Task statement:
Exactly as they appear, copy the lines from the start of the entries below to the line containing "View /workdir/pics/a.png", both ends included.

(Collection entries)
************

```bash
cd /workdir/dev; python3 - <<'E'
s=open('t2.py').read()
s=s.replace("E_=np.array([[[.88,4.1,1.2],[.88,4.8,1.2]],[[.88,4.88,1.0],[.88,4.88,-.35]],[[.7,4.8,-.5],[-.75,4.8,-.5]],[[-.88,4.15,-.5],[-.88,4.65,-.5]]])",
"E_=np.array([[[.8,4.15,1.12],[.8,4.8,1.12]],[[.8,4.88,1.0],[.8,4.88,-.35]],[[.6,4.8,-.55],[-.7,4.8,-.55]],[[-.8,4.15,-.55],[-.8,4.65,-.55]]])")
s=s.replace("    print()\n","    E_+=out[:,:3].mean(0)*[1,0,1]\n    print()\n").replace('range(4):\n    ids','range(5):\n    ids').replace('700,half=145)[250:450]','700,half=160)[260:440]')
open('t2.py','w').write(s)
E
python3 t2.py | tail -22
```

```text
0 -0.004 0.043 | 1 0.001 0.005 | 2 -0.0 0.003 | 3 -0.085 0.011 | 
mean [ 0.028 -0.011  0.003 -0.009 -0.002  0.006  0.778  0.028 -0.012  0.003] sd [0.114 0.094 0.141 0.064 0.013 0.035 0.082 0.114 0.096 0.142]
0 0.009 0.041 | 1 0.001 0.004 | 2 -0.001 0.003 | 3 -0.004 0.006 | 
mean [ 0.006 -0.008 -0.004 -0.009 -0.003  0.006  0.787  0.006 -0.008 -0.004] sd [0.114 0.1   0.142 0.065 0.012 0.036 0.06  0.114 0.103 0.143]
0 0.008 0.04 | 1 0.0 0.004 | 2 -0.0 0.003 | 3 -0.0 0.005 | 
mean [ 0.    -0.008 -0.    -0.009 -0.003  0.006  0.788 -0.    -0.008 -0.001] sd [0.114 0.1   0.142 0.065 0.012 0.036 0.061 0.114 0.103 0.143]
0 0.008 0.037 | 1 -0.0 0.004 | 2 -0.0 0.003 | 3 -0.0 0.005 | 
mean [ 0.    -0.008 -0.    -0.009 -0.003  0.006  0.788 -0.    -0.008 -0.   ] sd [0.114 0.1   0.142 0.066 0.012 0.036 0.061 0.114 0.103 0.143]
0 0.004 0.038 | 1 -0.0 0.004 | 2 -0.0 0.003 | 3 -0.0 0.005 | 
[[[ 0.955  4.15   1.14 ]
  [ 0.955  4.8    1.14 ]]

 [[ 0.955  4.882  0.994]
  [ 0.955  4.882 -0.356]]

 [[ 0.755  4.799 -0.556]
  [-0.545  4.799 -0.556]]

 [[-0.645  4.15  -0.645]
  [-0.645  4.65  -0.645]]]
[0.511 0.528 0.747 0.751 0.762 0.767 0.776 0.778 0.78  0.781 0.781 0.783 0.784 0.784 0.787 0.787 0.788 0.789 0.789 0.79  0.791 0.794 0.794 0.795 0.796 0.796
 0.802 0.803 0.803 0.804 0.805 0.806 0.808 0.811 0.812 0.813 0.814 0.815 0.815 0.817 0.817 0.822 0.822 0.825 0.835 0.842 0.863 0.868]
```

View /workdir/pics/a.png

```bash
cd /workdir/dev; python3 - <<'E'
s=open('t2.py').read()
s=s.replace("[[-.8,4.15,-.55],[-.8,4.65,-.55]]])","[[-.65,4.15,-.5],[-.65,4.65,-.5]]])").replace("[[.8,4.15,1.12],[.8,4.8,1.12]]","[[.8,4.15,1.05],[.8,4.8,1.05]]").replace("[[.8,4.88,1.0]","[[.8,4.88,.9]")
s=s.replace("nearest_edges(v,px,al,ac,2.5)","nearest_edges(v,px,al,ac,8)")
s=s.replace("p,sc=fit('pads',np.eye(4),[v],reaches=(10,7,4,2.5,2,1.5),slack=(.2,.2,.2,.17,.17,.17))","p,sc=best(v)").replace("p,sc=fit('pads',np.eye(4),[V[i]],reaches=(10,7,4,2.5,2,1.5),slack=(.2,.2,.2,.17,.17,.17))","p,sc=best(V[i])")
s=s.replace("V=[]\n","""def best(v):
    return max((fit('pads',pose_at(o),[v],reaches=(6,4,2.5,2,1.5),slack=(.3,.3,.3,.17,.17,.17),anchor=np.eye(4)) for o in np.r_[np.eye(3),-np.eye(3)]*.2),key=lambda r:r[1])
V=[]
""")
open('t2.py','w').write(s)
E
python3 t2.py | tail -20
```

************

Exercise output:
```bash
cd /workdir/dev; python3 - <<'E'
s=open('t2.py').read()
s=s.replace("E_=np.array([[[.88,4.1,1.2],[.88,4.8,1.2]],[[.88,4.88,1.0],[.88,4.88,-.35]],[[.7,4.8,-.5],[-.75,4.8,-.5]],[[-.88,4.15,-.5],[-.88,4.65,-.5]]])",
"E_=np.array([[[.8,4.15,1.12],[.8,4.8,1.12]],[[.8,4.88,1.0],[.8,4.88,-.35]],[[.6,4.8,-.55],[-.7,4.8,-.55]],[[-.8,4.15,-.55],[-.8,4.65,-.55]]])")
s=s.replace("    print()\n","    E_+=out[:,:3].mean(0)*[1,0,1]\n    print()\n").replace('range(4):\n    ids','range(5):\n    ids').replace('700,half=145)[250:450]','700,half=160)[260:440]')
open('t2.py','w').write(s)
E
python3 t2.py | tail -22
```

```text
0 -0.004 0.043 | 1 0.001 0.005 | 2 -0.0 0.003 | 3 -0.085 0.011 | 
mean [ 0.028 -0.011  0.003 -0.009 -0.002  0.006  0.778  0.028 -0.012  0.003] sd [0.114 0.094 0.141 0.064 0.013 0.035 0.082 0.114 0.096 0.142]
0 0.009 0.041 | 1 0.001 0.004 | 2 -0.001 0.003 | 3 -0.004 0.006 | 
mean [ 0.006 -0.008 -0.004 -0.009 -0.003  0.006  0.787  0.006 -0.008 -0.004] sd [0.114 0.1   0.142 0.065 0.012 0.036 0.06  0.114 0.103 0.143]
0 0.008 0.04 | 1 0.0 0.004 | 2 -0.0 0.003 | 3 -0.0 0.005 | 
mean [ 0.    -0.008 -0.    -0.009 -0.003  0.006  0.788 -0.    -0.008 -0.001] sd [0.114 0.1   0.142 0.065 0.012 0.036 0.061 0.114 0.103 0.143]
0 0.008 0.037 | 1 -0.0 0.004 | 2 -0.0 0.003 | 3 -0.0 0.005 | 
mean [ 0.    -0.008 -0.    -0.009 -0.003  0.006  0.788 -0.    -0.008 -0.   ] sd [0.114 0.1   0.142 0.066 0.012 0.036 0.061 0.114 0.103 0.143]
0 0.004 0.038 | 1 -0.0 0.004 | 2 -0.0 0.003 | 3 -0.0 0.005 | 
[[[ 0.955  4.15   1.14 ]
  [ 0.955  4.8    1.14 ]]

 [[ 0.955  4.882  0.994]
  [ 0.955  4.882 -0.356]]

 [[ 0.755  4.799 -0.556]
  [-0.545  4.799 -0.556]]

 [[-0.645  4.15  -0.645]
  [-0.645  4.65  -0.645]]]
[0.511 0.528 0.747 0.751 0.762 0.767 0.776 0.778 0.78  0.781 0.781 0.783 0.784 0.784 0.787 0.787 0.788 0.789 0.789 0.79  0.791 0.794 0.794 0.795 0.796 0.796
 0.802 0.803 0.803 0.804 0.805 0.806 0.808 0.811 0.812 0.813 0.814 0.815 0.815 0.817 0.817 0.822 0.822 0.825 0.835 0.842 0.863 0.868]
```

View /workdir/pics/a.png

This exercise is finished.